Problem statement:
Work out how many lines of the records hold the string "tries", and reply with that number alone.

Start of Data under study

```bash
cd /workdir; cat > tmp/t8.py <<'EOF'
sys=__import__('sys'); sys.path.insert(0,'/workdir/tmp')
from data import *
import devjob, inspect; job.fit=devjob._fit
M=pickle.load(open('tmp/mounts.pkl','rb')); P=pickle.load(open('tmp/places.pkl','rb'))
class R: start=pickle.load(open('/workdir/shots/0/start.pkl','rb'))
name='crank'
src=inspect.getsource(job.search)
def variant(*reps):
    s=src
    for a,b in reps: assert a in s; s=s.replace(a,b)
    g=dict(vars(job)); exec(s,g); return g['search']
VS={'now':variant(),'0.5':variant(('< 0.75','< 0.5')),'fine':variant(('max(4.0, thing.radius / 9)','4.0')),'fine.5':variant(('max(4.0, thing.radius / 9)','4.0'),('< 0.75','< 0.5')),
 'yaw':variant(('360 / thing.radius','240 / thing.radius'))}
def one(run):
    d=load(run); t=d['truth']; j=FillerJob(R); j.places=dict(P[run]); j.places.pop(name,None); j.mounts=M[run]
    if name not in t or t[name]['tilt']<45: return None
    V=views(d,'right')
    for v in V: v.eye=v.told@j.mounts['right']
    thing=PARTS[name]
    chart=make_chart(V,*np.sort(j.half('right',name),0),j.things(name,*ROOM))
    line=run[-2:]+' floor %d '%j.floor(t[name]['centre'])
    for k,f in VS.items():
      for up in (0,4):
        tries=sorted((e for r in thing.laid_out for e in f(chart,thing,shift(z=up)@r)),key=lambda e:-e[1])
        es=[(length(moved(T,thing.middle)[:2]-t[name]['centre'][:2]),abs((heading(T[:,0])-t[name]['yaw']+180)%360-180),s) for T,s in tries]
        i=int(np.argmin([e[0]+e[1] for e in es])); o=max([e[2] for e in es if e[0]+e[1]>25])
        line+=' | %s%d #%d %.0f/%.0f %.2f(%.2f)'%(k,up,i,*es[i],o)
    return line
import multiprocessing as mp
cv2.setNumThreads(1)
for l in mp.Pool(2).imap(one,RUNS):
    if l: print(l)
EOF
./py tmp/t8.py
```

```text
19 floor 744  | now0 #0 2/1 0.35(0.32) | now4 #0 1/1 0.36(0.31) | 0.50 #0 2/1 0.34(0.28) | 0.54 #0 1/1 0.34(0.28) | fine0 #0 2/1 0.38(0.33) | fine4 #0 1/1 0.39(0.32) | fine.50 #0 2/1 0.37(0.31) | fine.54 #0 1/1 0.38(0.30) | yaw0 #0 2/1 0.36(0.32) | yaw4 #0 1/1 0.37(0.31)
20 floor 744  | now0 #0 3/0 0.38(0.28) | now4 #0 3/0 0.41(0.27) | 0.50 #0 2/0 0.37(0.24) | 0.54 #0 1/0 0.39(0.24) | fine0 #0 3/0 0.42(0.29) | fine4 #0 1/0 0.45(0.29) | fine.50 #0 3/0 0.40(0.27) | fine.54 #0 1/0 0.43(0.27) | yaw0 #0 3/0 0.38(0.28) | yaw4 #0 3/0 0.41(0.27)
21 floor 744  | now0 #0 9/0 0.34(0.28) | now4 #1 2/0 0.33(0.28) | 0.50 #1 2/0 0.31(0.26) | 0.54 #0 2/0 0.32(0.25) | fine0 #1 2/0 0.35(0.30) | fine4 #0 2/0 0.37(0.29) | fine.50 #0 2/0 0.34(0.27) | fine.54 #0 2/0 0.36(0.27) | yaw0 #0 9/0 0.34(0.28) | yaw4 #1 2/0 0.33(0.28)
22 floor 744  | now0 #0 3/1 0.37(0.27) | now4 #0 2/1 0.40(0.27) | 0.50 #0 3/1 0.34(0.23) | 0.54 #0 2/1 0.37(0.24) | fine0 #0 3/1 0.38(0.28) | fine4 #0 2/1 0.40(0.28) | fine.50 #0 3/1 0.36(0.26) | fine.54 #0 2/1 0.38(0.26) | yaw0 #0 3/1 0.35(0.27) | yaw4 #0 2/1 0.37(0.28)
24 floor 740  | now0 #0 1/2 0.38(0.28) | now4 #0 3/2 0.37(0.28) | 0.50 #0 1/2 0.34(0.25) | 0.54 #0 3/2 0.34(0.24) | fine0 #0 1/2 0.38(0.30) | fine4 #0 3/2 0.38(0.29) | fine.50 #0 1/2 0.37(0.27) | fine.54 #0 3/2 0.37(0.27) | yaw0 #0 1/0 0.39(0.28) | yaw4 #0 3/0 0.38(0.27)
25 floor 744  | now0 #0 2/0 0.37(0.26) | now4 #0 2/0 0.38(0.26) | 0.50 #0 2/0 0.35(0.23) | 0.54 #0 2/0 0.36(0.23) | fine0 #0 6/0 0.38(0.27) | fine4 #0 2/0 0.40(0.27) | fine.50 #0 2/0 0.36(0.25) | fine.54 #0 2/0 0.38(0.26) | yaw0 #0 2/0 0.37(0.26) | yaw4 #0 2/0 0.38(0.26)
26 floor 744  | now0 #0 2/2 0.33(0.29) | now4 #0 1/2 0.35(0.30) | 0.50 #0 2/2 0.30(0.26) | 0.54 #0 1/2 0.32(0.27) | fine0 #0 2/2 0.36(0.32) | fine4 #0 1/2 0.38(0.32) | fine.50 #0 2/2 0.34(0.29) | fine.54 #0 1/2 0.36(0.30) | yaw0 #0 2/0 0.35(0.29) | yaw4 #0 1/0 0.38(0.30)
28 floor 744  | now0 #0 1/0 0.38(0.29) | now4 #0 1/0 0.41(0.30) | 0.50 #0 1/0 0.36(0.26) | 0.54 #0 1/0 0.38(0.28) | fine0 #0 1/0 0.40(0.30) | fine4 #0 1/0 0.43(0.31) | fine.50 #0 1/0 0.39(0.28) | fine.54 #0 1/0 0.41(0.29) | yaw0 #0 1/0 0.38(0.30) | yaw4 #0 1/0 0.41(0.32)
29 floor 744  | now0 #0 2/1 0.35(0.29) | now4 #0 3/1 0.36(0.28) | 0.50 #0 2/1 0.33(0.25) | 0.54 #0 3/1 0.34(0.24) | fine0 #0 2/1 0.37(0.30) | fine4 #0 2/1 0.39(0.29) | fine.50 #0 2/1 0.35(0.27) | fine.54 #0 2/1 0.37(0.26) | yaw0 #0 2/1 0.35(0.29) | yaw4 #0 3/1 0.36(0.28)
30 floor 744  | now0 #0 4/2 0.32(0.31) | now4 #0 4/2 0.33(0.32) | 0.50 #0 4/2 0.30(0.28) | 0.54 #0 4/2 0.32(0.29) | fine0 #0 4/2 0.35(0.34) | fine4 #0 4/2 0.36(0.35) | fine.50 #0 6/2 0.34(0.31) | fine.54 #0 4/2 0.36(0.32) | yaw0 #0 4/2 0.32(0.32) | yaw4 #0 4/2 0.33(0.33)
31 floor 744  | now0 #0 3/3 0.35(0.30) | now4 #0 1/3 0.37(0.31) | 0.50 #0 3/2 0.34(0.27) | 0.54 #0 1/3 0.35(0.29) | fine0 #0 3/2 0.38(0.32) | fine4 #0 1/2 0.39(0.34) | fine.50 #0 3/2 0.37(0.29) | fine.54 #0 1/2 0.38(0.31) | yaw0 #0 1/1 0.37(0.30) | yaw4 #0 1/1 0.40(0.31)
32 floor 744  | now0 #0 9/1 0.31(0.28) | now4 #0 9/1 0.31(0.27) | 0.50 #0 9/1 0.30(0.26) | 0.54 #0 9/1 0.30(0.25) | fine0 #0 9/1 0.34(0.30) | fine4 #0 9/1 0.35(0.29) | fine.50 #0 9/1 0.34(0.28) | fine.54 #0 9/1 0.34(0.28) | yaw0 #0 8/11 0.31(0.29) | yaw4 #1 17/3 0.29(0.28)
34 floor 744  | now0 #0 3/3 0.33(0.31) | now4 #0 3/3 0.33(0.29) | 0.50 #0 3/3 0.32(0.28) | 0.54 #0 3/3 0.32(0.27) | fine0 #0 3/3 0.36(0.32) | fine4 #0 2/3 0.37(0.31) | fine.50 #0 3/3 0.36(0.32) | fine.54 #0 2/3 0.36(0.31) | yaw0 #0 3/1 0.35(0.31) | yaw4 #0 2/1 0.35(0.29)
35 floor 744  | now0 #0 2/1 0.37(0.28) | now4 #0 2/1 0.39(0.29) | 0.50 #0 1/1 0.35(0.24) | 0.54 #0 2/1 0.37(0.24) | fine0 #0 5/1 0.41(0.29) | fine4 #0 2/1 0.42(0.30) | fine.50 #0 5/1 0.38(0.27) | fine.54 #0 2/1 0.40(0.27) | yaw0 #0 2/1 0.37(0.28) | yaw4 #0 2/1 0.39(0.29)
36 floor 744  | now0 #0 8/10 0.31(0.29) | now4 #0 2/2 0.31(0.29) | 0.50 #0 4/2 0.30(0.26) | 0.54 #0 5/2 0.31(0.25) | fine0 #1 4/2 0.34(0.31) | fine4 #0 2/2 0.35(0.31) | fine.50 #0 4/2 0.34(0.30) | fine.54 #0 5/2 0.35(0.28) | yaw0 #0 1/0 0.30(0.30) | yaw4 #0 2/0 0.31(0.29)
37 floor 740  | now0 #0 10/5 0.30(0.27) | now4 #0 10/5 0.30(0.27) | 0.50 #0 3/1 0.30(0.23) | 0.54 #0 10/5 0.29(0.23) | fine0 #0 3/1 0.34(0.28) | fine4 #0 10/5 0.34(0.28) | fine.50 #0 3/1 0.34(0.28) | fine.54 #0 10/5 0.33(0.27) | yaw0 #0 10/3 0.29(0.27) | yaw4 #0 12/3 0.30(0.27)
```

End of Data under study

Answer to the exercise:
2